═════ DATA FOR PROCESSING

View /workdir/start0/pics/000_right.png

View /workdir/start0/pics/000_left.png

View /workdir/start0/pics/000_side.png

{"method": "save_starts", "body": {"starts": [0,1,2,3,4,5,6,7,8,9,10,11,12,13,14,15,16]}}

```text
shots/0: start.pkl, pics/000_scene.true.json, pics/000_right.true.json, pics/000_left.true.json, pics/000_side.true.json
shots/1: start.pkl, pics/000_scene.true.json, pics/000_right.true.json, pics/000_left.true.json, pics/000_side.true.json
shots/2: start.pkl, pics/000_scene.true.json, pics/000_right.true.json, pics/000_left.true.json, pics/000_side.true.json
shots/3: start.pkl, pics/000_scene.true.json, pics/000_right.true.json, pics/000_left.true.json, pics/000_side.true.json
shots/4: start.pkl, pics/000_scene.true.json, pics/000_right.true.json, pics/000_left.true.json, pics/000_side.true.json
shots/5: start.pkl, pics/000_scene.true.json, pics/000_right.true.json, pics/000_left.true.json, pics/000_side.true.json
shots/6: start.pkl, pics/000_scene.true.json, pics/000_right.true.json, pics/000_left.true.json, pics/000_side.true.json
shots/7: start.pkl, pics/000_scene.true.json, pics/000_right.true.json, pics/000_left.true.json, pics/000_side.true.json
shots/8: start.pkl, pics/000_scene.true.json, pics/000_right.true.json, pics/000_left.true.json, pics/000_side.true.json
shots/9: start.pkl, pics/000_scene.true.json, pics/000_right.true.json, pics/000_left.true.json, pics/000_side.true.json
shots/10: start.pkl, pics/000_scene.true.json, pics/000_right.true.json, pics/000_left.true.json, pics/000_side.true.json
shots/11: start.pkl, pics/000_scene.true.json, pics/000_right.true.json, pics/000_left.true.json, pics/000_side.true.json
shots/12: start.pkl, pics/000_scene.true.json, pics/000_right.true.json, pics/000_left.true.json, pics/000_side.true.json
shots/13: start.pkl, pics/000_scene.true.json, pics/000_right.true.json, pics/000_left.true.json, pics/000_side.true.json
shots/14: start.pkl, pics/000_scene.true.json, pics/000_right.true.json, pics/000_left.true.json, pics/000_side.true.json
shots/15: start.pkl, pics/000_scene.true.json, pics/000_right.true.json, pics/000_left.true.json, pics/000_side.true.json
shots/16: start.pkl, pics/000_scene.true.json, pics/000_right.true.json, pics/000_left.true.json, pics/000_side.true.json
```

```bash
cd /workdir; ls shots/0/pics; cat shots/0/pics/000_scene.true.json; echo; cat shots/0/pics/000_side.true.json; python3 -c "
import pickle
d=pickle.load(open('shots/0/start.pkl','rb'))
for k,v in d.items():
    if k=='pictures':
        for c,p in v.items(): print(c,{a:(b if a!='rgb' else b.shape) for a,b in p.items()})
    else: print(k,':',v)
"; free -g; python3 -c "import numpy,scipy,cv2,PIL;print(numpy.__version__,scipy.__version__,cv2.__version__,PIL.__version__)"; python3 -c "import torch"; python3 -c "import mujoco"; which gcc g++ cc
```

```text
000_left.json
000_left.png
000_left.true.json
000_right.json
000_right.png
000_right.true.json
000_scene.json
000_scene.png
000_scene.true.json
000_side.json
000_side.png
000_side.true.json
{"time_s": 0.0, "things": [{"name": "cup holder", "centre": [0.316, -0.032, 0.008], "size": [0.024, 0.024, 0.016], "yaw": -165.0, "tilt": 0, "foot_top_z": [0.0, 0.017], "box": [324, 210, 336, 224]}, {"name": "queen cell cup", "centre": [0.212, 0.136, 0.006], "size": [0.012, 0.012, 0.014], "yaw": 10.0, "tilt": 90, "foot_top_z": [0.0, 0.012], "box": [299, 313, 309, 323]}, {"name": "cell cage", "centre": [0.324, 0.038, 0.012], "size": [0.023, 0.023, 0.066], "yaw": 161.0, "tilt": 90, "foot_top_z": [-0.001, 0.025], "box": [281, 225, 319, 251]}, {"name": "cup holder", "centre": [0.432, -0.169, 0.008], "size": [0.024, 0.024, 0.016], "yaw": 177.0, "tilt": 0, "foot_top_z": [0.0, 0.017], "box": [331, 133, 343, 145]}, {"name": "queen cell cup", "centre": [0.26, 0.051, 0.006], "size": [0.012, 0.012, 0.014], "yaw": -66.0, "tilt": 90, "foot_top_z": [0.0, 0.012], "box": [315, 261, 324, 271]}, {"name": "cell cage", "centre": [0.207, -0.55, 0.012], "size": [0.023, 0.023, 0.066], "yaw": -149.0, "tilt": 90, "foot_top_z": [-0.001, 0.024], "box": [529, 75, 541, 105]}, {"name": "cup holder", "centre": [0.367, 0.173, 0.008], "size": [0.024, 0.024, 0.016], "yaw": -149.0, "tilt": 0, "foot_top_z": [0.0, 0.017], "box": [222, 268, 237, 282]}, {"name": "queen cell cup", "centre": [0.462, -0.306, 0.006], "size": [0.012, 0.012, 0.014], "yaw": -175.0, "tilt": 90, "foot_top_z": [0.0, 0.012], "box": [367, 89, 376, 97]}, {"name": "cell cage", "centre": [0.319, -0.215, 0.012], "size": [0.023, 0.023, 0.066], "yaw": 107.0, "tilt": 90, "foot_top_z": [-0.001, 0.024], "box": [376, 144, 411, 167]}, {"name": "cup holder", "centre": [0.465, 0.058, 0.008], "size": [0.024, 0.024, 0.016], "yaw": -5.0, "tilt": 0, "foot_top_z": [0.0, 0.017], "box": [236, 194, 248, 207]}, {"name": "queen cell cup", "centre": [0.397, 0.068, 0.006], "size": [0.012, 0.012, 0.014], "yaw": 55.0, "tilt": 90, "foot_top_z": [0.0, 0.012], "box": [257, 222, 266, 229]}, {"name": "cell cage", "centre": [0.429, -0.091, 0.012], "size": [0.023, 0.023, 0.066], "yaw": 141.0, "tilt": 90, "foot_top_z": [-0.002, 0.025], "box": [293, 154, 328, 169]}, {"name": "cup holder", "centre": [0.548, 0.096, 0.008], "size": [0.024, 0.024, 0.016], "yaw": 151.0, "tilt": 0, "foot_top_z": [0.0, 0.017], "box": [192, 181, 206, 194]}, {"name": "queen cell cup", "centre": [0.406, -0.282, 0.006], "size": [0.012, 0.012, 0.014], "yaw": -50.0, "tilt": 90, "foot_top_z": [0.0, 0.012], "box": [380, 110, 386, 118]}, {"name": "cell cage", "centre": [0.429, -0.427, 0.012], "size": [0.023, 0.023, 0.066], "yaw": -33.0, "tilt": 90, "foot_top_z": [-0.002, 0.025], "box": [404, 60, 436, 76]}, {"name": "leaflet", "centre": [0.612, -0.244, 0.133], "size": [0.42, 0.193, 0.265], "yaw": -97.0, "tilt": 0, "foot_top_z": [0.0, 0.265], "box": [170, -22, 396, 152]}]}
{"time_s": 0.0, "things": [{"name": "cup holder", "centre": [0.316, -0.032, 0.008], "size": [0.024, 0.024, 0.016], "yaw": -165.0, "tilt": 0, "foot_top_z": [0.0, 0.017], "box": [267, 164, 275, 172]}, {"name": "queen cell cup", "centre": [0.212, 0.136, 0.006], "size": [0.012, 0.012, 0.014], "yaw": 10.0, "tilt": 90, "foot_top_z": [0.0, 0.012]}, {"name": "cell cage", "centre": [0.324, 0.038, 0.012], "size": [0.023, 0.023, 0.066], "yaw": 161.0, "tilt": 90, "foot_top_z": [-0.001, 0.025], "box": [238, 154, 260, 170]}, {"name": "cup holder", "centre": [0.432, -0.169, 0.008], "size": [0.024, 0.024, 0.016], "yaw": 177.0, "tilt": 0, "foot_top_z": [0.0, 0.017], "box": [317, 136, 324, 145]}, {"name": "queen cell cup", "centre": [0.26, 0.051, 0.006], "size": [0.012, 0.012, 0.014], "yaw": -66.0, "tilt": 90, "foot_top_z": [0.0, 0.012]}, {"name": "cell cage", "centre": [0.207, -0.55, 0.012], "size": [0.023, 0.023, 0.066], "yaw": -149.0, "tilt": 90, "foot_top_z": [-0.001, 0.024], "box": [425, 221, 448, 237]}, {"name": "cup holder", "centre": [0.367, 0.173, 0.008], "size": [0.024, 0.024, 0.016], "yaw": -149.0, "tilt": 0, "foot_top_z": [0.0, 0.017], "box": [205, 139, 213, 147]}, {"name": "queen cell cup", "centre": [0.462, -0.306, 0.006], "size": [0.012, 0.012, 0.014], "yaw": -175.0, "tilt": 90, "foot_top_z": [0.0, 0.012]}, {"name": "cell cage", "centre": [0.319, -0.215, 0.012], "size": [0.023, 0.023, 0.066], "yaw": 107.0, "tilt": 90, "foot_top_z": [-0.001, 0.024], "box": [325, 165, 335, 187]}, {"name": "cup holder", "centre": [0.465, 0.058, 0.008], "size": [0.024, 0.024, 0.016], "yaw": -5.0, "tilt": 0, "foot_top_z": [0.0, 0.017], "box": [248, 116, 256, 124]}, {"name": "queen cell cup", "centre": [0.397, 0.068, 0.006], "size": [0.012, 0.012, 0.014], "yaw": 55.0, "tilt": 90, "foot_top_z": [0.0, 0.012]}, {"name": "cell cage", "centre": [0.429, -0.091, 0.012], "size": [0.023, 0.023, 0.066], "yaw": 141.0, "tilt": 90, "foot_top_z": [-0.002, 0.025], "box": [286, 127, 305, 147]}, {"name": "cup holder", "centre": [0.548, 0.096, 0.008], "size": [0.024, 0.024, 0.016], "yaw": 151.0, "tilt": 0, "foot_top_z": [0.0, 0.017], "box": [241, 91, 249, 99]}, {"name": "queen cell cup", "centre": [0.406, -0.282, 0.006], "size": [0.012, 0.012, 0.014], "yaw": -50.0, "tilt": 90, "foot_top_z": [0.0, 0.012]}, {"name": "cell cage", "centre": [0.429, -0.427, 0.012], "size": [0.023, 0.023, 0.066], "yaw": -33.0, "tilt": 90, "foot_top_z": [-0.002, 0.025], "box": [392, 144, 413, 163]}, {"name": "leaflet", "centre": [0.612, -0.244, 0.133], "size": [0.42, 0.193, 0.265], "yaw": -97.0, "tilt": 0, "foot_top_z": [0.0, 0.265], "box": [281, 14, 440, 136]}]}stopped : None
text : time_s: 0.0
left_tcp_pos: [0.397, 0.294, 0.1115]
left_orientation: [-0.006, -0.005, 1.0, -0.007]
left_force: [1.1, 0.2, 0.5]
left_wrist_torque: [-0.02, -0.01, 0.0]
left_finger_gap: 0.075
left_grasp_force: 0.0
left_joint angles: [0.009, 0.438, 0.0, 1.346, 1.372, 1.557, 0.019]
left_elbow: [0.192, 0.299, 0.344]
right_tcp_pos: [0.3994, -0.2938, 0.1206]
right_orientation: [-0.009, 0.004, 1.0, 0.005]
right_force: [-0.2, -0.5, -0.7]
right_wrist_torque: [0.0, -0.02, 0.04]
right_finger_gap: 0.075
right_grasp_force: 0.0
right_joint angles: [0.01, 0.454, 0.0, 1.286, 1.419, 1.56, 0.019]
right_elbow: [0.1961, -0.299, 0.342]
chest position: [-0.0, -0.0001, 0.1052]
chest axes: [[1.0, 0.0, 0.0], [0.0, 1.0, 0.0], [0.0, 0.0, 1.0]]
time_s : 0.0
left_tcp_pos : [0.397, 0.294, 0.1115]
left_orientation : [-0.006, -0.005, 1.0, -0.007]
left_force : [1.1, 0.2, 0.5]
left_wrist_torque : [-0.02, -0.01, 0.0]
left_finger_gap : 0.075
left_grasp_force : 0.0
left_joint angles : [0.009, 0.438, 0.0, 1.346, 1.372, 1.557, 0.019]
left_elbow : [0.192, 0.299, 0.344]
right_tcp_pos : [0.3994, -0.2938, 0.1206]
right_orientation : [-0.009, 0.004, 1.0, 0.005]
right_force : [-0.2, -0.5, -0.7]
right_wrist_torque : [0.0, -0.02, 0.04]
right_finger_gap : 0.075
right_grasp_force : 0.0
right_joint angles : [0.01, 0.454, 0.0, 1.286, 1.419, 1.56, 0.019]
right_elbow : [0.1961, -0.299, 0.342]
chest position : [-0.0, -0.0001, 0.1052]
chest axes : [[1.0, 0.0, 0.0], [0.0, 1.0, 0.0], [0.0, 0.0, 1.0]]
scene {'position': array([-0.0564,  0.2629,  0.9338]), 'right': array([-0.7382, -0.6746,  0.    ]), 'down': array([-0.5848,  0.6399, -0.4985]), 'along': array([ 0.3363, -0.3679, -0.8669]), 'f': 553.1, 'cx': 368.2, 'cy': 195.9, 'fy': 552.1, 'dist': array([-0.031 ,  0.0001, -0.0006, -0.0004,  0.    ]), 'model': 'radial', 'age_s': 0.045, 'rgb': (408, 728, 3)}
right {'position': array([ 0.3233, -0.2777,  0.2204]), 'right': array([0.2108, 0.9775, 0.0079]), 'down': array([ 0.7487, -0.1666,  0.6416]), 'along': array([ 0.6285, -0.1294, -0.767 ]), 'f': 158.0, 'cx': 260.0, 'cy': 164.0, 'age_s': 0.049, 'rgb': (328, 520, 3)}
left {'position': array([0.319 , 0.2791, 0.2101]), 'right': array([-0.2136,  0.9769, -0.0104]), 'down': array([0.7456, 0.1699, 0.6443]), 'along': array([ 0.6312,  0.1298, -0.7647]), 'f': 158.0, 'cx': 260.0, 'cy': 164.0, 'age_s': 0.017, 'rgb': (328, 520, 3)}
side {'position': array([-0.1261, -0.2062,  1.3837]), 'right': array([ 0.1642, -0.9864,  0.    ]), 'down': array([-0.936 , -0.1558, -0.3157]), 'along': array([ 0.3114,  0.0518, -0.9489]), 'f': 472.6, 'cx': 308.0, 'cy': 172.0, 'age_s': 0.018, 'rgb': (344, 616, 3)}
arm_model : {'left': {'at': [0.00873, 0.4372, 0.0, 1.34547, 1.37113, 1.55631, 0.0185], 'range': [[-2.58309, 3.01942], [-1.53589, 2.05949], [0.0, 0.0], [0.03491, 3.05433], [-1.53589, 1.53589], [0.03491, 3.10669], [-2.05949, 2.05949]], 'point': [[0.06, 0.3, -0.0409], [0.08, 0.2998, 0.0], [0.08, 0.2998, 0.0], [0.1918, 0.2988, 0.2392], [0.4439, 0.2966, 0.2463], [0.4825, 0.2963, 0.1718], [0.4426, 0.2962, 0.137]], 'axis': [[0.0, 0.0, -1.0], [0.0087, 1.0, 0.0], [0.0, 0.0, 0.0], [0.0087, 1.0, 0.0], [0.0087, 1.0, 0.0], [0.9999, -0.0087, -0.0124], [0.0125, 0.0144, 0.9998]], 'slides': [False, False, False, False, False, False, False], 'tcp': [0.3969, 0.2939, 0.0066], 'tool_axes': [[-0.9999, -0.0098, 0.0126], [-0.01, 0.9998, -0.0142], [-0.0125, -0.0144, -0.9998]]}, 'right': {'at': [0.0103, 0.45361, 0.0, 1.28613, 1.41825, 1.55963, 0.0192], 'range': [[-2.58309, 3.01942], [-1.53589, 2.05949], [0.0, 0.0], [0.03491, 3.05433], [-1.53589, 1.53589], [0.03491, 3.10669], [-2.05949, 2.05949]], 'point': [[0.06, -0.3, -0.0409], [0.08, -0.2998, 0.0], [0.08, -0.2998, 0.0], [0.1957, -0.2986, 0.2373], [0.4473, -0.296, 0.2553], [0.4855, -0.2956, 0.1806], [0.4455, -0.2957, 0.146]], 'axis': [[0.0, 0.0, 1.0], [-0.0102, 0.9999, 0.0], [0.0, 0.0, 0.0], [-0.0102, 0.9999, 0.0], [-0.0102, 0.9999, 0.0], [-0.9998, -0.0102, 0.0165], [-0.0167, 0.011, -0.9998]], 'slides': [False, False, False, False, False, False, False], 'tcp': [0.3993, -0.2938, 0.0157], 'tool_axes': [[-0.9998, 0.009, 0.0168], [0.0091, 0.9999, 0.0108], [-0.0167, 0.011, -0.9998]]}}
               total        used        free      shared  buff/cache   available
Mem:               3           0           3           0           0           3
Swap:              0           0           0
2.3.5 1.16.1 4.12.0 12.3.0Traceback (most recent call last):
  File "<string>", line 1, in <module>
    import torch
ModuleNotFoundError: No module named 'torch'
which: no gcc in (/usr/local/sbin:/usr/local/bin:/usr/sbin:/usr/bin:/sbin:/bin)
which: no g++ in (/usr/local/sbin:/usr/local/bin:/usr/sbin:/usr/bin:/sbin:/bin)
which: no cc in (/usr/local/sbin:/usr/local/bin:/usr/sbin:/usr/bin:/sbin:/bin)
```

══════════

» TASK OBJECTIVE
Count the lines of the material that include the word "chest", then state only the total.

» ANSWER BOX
4